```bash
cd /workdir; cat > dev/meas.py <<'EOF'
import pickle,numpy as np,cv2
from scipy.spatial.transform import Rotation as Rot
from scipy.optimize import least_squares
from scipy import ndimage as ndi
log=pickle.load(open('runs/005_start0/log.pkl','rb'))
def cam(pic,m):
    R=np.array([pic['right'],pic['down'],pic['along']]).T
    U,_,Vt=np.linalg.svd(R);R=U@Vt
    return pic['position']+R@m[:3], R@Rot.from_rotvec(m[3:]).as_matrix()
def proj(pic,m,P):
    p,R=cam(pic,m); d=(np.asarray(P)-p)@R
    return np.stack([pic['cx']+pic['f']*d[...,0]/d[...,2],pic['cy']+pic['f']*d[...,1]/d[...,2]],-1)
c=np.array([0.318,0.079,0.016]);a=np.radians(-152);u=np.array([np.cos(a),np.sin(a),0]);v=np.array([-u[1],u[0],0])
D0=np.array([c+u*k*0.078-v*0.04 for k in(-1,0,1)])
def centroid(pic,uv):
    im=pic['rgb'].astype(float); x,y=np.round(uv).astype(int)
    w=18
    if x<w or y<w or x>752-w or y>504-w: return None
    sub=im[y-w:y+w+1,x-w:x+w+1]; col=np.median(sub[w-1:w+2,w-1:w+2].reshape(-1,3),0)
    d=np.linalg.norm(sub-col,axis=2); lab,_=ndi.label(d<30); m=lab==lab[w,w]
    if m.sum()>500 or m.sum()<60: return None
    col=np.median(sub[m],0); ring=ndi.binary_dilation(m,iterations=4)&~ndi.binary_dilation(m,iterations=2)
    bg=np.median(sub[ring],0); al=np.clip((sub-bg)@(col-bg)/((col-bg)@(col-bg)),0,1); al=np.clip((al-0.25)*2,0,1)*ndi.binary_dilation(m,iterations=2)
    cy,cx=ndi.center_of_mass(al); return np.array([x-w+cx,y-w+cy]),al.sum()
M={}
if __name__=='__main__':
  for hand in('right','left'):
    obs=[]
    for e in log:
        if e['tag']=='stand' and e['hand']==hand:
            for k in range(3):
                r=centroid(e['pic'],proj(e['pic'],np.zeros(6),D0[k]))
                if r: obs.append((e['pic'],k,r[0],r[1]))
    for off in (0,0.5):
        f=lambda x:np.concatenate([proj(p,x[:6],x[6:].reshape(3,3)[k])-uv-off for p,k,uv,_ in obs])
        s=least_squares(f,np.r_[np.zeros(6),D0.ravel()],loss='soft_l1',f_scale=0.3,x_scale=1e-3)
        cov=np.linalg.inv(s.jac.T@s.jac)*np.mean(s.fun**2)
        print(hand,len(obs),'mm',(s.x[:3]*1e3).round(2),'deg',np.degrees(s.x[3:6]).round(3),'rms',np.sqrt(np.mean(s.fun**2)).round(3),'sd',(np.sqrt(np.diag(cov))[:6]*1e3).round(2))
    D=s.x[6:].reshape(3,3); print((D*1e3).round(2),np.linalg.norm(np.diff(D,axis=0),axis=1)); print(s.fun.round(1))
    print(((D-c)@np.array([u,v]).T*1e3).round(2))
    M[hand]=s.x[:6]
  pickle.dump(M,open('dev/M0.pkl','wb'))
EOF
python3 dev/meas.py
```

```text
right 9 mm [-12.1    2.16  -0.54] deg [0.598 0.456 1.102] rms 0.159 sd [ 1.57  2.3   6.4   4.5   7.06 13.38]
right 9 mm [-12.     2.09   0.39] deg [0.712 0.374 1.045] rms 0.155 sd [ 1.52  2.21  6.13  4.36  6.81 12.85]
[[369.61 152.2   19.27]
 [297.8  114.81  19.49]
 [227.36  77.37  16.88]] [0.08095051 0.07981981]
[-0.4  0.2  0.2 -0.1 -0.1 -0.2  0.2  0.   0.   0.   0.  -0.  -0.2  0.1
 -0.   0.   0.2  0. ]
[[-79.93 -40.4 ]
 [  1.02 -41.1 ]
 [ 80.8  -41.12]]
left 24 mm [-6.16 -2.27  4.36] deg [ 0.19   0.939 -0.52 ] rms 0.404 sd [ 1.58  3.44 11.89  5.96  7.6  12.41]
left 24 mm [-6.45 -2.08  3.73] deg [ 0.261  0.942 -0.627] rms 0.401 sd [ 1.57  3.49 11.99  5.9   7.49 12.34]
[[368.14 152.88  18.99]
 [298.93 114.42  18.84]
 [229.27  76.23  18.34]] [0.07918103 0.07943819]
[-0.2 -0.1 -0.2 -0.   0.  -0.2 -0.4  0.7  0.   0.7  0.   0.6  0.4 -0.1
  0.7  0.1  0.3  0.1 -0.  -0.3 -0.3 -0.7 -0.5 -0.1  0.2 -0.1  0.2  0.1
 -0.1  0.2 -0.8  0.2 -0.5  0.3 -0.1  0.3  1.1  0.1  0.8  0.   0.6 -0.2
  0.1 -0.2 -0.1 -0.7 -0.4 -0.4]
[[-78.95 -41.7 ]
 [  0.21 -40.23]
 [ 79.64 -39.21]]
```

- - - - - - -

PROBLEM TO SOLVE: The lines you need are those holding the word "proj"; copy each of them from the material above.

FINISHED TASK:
def proj(pic,m,P):
                r=centroid(e['pic'],proj(e['pic'],np.zeros(6),D0[k]))
        f=lambda x:np.concatenate([proj(p,x[:6],x[6:].reshape(3,3)[k])-uv-off for p,k,uv,_ in obs])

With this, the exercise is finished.